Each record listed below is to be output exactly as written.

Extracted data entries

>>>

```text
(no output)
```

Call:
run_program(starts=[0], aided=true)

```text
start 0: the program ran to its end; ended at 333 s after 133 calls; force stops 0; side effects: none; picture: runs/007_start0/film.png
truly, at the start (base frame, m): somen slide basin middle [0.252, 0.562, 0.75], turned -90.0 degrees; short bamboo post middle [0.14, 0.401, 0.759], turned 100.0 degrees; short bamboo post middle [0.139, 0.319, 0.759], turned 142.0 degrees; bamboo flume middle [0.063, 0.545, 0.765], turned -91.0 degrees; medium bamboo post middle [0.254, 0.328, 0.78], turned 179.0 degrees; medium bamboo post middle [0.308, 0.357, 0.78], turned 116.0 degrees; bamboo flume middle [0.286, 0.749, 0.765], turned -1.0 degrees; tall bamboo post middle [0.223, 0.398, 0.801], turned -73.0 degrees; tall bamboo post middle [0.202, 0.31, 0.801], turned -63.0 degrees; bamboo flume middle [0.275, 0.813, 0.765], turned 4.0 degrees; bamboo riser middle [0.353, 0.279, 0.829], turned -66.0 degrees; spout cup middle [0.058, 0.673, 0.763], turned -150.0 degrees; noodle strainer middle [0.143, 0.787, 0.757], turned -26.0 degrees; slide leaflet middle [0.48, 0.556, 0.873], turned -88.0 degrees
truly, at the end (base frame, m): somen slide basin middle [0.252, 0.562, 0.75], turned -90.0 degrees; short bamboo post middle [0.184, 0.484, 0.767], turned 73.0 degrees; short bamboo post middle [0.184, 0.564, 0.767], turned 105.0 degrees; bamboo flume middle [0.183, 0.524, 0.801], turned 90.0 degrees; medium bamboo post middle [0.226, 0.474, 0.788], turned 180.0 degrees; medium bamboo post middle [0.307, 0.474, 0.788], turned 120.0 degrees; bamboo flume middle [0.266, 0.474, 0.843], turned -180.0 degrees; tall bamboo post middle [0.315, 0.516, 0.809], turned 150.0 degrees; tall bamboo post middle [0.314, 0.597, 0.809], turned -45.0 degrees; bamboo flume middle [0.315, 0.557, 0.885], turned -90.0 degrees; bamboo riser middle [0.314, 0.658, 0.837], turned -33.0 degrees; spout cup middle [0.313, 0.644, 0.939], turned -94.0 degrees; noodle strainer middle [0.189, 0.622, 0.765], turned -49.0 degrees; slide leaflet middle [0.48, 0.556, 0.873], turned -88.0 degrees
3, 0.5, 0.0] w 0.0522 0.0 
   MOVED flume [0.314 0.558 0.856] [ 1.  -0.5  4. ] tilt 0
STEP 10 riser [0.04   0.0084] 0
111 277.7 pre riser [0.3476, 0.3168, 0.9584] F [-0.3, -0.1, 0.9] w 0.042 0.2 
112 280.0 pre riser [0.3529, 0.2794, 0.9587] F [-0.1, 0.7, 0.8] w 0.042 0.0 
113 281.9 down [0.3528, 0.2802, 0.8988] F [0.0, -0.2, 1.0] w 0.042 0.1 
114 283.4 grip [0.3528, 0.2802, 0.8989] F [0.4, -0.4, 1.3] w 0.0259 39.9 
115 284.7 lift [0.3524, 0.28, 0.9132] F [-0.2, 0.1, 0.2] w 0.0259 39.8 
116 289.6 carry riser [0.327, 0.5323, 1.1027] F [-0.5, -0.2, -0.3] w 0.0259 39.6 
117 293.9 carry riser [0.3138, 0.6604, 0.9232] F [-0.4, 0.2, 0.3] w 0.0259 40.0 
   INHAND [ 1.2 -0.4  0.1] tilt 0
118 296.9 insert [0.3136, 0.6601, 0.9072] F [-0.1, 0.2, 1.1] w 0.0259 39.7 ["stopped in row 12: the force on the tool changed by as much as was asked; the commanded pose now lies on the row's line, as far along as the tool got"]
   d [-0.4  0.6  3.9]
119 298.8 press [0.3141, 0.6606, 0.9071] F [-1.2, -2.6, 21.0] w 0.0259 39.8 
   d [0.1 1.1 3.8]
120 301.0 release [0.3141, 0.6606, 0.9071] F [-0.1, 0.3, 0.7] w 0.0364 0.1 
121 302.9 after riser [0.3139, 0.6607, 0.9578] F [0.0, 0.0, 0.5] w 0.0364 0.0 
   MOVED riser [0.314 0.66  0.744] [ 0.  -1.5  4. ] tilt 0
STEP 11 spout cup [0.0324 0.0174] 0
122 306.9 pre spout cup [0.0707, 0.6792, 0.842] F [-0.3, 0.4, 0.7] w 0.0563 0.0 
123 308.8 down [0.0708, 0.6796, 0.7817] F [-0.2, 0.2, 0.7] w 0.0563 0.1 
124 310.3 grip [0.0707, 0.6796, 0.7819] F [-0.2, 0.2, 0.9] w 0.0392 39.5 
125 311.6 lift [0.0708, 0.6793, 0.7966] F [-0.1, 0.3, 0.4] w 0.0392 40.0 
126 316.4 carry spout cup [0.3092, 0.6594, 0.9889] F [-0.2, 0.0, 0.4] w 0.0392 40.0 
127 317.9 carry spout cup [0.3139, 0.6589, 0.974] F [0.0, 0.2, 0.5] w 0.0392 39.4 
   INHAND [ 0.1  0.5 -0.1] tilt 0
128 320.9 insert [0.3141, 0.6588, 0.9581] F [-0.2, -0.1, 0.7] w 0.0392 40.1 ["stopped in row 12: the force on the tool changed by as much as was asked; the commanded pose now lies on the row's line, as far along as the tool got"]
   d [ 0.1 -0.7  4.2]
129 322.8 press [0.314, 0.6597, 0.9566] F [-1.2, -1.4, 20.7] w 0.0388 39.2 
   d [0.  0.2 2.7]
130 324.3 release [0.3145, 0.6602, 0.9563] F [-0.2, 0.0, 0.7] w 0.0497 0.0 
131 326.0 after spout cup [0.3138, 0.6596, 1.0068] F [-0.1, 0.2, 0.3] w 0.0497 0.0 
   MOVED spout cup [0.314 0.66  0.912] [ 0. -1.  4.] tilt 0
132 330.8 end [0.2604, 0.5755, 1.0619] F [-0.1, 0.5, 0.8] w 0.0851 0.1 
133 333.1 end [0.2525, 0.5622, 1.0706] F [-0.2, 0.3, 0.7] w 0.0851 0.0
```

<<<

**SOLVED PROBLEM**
```text
(no output)
```

Call:
run_program(starts=[0], aided=true)

```text
start 0: the program ran to its end; ended at 333 s after 133 calls; force stops 0; side effects: none; picture: runs/007_start0/film.png
truly, at the start (base frame, m): somen slide basin middle [0.252, 0.562, 0.75], turned -90.0 degrees; short bamboo post middle [0.14, 0.401, 0.759], turned 100.0 degrees; short bamboo post middle [0.139, 0.319, 0.759], turned 142.0 degrees; bamboo flume middle [0.063, 0.545, 0.765], turned -91.0 degrees; medium bamboo post middle [0.254, 0.328, 0.78], turned 179.0 degrees; medium bamboo post middle [0.308, 0.357, 0.78], turned 116.0 degrees; bamboo flume middle [0.286, 0.749, 0.765], turned -1.0 degrees; tall bamboo post middle [0.223, 0.398, 0.801], turned -73.0 degrees; tall bamboo post middle [0.202, 0.31, 0.801], turned -63.0 degrees; bamboo flume middle [0.275, 0.813, 0.765], turned 4.0 degrees; bamboo riser middle [0.353, 0.279, 0.829], turned -66.0 degrees; spout cup middle [0.058, 0.673, 0.763], turned -150.0 degrees; noodle strainer middle [0.143, 0.787, 0.757], turned -26.0 degrees; slide leaflet middle [0.48, 0.556, 0.873], turned -88.0 degrees
truly, at the end (base frame, m): somen slide basin middle [0.252, 0.562, 0.75], turned -90.0 degrees; short bamboo post middle [0.184, 0.484, 0.767], turned 73.0 degrees; short bamboo post middle [0.184, 0.564, 0.767], turned 105.0 degrees; bamboo flume middle [0.183, 0.524, 0.801], turned 90.0 degrees; medium bamboo post middle [0.226, 0.474, 0.788], turned 180.0 degrees; medium bamboo post middle [0.307, 0.474, 0.788], turned 120.0 degrees; bamboo flume middle [0.266, 0.474, 0.843], turned -180.0 degrees; tall bamboo post middle [0.315, 0.516, 0.809], turned 150.0 degrees; tall bamboo post middle [0.314, 0.597, 0.809], turned -45.0 degrees; bamboo flume middle [0.315, 0.557, 0.885], turned -90.0 degrees; bamboo riser middle [0.314, 0.658, 0.837], turned -33.0 degrees; spout cup middle [0.313, 0.644, 0.939], turned -94.0 degrees; noodle strainer middle [0.189, 0.622, 0.765], turned -49.0 degrees; slide leaflet middle [0.48, 0.556, 0.873], turned -88.0 degrees
3, 0.5, 0.0] w 0.0522 0.0 
   MOVED flume [0.314 0.558 0.856] [ 1.  -0.5  4. ] tilt 0
STEP 10 riser [0.04   0.0084] 0
111 277.7 pre riser [0.3476, 0.3168, 0.9584] F [-0.3, -0.1, 0.9] w 0.042 0.2 
112 280.0 pre riser [0.3529, 0.2794, 0.9587] F [-0.1, 0.7, 0.8] w 0.042 0.0 
113 281.9 down [0.3528, 0.2802, 0.8988] F [0.0, -0.2, 1.0] w 0.042 0.1 
114 283.4 grip [0.3528, 0.2802, 0.8989] F [0.4, -0.4, 1.3] w 0.0259 39.9 
115 284.7 lift [0.3524, 0.28, 0.9132] F [-0.2, 0.1, 0.2] w 0.0259 39.8 
116 289.6 carry riser [0.327, 0.5323, 1.1027] F [-0.5, -0.2, -0.3] w 0.0259 39.6 
117 293.9 carry riser [0.3138, 0.6604, 0.9232] F [-0.4, 0.2, 0.3] w 0.0259 40.0 
   INHAND [ 1.2 -0.4  0.1] tilt 0
118 296.9 insert [0.3136, 0.6601, 0.9072] F [-0.1, 0.2, 1.1] w 0.0259 39.7 ["stopped in row 12: the force on the tool changed by as much as was asked; the commanded pose now lies on the row's line, as far along as the tool got"]
   d [-0.4  0.6  3.9]
119 298.8 press [0.3141, 0.6606, 0.9071] F [-1.2, -2.6, 21.0] w 0.0259 39.8 
   d [0.1 1.1 3.8]
120 301.0 release [0.3141, 0.6606, 0.9071] F [-0.1, 0.3, 0.7] w 0.0364 0.1 
121 302.9 after riser [0.3139, 0.6607, 0.9578] F [0.0, 0.0, 0.5] w 0.0364 0.0 
   MOVED riser [0.314 0.66  0.744] [ 0.  -1.5  4. ] tilt 0
STEP 11 spout cup [0.0324 0.0174] 0
122 306.9 pre spout cup [0.0707, 0.6792, 0.842] F [-0.3, 0.4, 0.7] w 0.0563 0.0 
123 308.8 down [0.0708, 0.6796, 0.7817] F [-0.2, 0.2, 0.7] w 0.0563 0.1 
124 310.3 grip [0.0707, 0.6796, 0.7819] F [-0.2, 0.2, 0.9] w 0.0392 39.5 
125 311.6 lift [0.0708, 0.6793, 0.7966] F [-0.1, 0.3, 0.4] w 0.0392 40.0 
126 316.4 carry spout cup [0.3092, 0.6594, 0.9889] F [-0.2, 0.0, 0.4] w 0.0392 40.0 
127 317.9 carry spout cup [0.3139, 0.6589, 0.974] F [0.0, 0.2, 0.5] w 0.0392 39.4 
   INHAND [ 0.1  0.5 -0.1] tilt 0
128 320.9 insert [0.3141, 0.6588, 0.9581] F [-0.2, -0.1, 0.7] w 0.0392 40.1 ["stopped in row 12: the force on the tool changed by as much as was asked; the commanded pose now lies on the row's line, as far along as the tool got"]
   d [ 0.1 -0.7  4.2]
129 322.8 press [0.314, 0.6597, 0.9566] F [-1.2, -1.4, 20.7] w 0.0388 39.2 
   d [0.  0.2 2.7]
130 324.3 release [0.3145, 0.6602, 0.9563] F [-0.2, 0.0, 0.7] w 0.0497 0.0 
131 326.0 after spout cup [0.3138, 0.6596, 1.0068] F [-0.1, 0.2, 0.3] w 0.0497 0.0 
   MOVED spout cup [0.314 0.66  0.912] [ 0. -1.  4.] tilt 0
132 330.8 end [0.2604, 0.5755, 1.0619] F [-0.1, 0.5, 0.8] w 0.0851 0.1 
133 333.1 end [0.2525, 0.5622, 1.0706] F [-0.2, 0.3, 0.7] w 0.0851 0.0
```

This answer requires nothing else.